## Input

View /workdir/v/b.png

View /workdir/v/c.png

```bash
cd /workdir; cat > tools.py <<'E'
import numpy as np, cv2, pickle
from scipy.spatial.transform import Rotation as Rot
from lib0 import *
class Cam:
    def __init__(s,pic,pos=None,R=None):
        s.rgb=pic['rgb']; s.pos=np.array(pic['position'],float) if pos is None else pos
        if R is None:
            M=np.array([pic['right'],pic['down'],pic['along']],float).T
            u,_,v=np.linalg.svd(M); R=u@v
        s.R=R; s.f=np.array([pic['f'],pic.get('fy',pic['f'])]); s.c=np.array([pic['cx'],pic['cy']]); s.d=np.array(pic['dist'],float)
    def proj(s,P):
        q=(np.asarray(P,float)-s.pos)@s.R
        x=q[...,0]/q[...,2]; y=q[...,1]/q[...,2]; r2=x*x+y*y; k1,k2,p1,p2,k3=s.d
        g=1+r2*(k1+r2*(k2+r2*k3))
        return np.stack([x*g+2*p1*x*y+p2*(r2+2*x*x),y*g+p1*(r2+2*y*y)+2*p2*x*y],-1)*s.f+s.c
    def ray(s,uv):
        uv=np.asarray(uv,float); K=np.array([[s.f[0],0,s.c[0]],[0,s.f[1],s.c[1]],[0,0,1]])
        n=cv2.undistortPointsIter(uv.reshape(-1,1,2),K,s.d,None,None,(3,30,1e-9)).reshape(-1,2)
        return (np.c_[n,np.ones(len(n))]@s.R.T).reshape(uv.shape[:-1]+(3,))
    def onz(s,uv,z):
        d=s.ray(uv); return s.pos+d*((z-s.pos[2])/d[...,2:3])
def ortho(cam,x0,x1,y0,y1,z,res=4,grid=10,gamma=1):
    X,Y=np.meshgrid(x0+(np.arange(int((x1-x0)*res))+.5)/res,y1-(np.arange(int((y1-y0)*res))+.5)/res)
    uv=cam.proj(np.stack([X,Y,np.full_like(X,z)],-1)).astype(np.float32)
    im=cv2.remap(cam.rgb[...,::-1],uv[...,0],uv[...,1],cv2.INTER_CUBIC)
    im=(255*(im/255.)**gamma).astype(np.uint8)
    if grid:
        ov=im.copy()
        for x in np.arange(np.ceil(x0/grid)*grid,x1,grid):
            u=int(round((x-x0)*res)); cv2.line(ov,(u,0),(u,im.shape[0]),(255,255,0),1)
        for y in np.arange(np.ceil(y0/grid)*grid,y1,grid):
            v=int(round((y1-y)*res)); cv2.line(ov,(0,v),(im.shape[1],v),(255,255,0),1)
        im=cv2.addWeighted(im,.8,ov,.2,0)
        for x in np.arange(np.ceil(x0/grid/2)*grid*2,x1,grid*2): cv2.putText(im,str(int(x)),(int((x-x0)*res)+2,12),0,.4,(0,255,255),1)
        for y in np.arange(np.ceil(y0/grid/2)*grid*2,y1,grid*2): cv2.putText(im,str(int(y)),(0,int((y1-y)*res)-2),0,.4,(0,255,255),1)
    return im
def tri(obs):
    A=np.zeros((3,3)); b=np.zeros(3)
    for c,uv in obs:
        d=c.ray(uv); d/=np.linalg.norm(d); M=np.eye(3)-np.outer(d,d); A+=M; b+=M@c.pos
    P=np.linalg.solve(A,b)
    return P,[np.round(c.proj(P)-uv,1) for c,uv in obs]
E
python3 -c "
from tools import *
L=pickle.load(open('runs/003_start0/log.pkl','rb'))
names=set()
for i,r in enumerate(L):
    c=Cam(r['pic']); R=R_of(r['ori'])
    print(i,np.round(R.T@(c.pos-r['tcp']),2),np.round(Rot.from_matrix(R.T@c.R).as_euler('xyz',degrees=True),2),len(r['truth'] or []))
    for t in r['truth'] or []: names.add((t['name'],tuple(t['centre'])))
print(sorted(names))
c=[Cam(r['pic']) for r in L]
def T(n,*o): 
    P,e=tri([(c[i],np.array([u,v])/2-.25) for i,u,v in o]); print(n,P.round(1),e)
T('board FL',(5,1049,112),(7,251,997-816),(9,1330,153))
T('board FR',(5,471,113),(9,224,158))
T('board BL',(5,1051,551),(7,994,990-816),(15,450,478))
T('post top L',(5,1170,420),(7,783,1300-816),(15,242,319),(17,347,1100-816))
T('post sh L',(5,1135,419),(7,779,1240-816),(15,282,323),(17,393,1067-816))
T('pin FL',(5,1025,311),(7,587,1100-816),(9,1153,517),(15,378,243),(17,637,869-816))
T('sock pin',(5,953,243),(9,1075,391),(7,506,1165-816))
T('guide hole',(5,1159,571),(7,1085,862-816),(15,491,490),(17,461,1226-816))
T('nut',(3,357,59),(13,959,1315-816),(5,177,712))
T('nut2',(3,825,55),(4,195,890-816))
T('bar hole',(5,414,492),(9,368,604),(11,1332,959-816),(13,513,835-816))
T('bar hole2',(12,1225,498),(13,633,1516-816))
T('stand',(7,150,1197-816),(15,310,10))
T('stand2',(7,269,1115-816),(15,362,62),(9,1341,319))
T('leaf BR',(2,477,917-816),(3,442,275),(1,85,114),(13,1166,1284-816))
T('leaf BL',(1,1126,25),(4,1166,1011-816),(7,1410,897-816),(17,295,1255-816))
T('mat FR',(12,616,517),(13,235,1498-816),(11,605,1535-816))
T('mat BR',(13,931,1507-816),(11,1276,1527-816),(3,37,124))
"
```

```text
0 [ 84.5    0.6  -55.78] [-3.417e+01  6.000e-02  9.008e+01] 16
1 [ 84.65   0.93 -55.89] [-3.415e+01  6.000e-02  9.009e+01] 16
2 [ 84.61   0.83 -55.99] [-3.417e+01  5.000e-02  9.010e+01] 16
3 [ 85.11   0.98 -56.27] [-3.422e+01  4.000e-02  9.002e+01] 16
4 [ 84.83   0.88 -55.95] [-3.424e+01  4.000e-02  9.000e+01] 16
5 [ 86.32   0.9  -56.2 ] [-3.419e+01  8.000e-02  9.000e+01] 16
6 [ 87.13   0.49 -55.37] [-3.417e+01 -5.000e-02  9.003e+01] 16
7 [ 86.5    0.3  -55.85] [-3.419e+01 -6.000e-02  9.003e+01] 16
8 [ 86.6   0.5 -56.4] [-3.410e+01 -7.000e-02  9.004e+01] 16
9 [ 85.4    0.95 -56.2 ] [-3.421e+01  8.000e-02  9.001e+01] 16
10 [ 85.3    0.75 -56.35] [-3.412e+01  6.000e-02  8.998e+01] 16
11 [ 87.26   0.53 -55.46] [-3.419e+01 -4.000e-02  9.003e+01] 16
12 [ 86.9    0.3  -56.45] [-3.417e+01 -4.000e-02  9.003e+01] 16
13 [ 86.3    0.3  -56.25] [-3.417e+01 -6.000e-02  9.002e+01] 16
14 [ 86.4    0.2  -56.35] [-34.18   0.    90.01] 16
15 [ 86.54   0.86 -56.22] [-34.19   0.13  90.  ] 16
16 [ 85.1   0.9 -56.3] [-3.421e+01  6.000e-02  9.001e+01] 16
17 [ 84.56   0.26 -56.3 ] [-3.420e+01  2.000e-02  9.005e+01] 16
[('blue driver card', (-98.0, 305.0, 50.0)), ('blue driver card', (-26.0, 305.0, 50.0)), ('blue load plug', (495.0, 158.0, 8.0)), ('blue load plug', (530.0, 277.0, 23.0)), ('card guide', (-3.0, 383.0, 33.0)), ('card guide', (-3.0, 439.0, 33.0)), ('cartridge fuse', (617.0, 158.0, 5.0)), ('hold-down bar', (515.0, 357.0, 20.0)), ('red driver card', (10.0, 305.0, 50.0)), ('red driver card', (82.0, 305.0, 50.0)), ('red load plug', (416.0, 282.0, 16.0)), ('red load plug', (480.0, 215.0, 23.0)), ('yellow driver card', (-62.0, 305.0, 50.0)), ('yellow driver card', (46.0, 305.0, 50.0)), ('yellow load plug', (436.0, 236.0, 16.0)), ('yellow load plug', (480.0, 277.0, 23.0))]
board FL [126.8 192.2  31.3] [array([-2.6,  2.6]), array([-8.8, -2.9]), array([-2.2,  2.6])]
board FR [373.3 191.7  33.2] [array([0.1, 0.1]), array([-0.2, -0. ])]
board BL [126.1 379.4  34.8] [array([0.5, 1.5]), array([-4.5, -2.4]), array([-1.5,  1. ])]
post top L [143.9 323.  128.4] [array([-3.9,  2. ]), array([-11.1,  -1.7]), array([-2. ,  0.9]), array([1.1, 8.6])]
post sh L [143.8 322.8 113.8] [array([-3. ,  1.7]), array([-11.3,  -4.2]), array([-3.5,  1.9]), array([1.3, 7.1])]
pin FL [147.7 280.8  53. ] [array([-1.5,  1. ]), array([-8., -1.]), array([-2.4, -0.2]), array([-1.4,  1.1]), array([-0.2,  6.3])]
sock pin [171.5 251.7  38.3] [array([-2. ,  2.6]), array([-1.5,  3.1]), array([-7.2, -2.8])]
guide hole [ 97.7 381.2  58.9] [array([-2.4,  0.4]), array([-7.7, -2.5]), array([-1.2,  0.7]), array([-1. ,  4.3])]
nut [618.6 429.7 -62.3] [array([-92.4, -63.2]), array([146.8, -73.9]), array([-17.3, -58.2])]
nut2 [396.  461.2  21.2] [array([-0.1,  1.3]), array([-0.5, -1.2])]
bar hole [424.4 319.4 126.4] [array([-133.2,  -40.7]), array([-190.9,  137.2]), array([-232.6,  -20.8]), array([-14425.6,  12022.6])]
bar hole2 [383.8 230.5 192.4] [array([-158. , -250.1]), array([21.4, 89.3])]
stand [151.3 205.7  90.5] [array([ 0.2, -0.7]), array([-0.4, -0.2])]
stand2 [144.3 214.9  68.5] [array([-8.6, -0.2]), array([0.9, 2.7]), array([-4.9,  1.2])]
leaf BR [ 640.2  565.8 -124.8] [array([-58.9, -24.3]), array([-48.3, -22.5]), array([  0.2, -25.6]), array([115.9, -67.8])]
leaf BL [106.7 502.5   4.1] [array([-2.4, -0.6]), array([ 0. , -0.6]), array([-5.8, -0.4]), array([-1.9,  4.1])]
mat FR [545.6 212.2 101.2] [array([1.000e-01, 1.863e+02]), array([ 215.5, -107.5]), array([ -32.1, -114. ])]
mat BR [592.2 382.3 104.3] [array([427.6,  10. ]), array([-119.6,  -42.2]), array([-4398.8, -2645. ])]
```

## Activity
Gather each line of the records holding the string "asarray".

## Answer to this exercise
        q=(np.asarray(P,float)-s.pos)@s.R
        uv=np.asarray(uv,float); K=np.array([[s.f[0],0,s.c[0]],[0,s.f[1],s.c[1]],[0,0,1]])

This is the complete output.